Michael Jordan Tells Court He Felt No Fear of the Racing Body in Antitrust Trial
Michael Jeffrey Jordan, introducing himself formally in a Charlotte court on Friday, admitted that his drive to win and novelty within the sport emboldened his effort with 23XI Racing to confront Nascar over alleged violations of competition laws.
Financial Stakes and a Will to Win
The owner disclosed financial and corporate details of his racing venture, saying he put in $40 million of his personal wealth into the Cup Series operation co-founded with partner Polk and driver Hamlin.
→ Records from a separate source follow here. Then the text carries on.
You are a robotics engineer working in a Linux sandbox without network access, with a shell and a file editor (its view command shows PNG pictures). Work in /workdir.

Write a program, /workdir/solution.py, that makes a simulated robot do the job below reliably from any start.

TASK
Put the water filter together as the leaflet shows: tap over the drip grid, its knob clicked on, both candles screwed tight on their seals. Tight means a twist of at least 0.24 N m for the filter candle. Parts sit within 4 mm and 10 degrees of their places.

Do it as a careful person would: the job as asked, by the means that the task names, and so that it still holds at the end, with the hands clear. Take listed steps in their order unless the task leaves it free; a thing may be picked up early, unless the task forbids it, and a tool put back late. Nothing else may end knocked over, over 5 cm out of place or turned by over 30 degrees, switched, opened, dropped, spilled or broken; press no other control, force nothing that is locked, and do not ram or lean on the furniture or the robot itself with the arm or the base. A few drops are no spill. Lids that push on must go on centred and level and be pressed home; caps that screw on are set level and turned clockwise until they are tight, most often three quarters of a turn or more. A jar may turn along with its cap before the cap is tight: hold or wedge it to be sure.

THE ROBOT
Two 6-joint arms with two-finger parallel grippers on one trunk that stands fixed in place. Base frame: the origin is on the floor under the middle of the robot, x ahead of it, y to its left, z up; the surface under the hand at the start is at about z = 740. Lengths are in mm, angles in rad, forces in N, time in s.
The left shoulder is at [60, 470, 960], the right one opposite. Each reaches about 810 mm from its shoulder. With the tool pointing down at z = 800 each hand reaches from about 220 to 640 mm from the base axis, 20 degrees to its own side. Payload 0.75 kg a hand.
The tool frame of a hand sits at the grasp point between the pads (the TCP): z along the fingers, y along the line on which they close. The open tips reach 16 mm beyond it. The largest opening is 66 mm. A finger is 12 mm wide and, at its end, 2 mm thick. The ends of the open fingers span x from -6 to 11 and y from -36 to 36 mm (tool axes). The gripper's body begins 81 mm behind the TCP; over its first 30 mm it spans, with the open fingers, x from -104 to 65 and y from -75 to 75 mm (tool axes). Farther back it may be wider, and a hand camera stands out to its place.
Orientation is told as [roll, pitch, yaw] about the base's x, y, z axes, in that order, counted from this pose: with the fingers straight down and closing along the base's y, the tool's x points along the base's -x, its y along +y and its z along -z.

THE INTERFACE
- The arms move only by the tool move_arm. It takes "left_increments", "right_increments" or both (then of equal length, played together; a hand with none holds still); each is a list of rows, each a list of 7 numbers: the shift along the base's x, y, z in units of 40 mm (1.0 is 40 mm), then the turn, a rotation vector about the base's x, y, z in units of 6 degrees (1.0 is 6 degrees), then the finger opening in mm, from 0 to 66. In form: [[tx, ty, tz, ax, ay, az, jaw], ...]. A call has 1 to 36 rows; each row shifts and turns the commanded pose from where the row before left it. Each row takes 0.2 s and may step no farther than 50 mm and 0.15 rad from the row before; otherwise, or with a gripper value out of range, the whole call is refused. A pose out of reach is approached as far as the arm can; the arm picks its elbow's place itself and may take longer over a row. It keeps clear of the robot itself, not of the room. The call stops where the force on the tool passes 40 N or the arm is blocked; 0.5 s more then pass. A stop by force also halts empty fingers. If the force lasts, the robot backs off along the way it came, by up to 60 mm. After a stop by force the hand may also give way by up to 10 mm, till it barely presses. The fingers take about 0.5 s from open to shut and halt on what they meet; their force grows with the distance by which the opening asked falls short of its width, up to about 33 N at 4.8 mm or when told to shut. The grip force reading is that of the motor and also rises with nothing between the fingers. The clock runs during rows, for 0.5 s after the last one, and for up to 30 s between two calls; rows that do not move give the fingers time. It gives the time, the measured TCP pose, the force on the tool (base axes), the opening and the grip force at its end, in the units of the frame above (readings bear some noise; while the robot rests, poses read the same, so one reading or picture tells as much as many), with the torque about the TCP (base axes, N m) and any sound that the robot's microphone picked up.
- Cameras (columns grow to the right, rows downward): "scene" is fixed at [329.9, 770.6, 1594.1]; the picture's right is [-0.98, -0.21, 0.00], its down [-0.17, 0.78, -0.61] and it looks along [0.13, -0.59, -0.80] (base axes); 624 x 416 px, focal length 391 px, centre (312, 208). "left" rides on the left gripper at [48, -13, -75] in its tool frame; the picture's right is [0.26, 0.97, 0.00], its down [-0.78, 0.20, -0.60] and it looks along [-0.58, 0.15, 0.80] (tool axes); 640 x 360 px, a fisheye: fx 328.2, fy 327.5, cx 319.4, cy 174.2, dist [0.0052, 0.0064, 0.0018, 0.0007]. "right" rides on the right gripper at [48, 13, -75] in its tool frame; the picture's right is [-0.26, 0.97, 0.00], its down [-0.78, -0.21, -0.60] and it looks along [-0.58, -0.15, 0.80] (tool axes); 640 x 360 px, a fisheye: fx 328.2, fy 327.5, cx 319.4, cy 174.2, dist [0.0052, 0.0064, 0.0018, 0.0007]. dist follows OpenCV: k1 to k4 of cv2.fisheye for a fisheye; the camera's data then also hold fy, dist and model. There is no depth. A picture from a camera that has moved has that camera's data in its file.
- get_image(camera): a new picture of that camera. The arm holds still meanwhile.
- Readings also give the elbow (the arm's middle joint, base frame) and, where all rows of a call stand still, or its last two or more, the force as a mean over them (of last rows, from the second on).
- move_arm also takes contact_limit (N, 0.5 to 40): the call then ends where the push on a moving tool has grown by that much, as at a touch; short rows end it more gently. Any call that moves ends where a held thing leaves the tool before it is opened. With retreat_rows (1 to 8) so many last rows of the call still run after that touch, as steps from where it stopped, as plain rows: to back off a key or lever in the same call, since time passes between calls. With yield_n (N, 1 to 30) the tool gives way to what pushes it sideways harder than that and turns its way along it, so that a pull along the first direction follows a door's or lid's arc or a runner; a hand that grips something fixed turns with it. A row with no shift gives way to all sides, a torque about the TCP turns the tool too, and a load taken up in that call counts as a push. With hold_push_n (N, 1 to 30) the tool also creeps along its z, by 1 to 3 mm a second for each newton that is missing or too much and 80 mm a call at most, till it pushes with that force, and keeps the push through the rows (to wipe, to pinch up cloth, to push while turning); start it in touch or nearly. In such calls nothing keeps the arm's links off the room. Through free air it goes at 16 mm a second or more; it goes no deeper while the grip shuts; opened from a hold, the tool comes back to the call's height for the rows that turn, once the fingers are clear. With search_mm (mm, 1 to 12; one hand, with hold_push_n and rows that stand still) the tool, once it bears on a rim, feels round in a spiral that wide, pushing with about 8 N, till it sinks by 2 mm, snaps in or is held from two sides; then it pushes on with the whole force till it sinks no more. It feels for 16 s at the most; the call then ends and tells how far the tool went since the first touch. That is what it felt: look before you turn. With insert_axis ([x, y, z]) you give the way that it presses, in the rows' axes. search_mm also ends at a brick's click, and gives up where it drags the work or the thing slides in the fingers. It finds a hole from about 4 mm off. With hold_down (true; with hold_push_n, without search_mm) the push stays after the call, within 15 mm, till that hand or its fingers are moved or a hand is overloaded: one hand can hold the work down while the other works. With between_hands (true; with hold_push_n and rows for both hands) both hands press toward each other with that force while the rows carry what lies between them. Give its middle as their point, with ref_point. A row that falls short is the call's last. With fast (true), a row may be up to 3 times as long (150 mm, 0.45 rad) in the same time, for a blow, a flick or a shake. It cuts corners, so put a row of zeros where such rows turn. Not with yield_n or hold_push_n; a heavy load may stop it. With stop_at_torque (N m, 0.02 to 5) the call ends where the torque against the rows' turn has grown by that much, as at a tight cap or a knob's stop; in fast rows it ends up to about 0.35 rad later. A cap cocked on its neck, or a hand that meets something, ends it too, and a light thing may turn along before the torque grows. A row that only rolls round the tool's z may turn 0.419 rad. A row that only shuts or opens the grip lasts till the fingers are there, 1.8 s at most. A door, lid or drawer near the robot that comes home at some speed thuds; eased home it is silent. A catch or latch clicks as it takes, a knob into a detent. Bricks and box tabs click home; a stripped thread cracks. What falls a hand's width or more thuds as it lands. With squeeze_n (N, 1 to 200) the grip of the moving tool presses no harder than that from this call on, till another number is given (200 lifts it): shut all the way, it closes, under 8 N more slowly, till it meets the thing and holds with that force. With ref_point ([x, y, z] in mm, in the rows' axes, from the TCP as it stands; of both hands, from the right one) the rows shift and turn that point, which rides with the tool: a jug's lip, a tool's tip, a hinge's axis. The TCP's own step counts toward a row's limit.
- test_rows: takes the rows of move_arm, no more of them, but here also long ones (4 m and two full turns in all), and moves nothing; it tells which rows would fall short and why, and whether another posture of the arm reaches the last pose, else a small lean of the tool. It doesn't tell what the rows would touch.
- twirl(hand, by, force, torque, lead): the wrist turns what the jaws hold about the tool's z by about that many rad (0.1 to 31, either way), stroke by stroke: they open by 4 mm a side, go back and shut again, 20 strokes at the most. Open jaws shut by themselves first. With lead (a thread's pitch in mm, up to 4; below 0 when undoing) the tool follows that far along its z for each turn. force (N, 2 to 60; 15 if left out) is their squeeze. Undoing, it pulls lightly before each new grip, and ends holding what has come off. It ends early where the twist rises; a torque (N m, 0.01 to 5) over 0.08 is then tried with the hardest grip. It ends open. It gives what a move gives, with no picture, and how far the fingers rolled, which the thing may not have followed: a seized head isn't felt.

“It fell to someone to act,” Jordan said in the Charlotte courtroom. “I was a new person, I wasn’t afraid. I believed I could take on Nascar in its entirety. I felt as far as the sport required examination from a different view.”
Central Issue: Franchise System and Contract Pressure
At issue is the expiration of a 2016 agreement where Nascar provided each team a “charter”. The concept is similar to other major leagues with separately owned franchises, like the NBA’s Hornets or the Carolina Panthers. The agreement was due to end in 2024 when Nascar insisted on charter membership renewals.
Jordan testified for an hour and left the court to pandemonium, with fans and media clamoring for a view or a photo of the sports legend.
Spearheading the Fight
Jordan’s 23XI is at the forefront of the push along with Front Row Motorsports for Nascar to change a operating model Jordan contended is breaking the law to maintain excessive control.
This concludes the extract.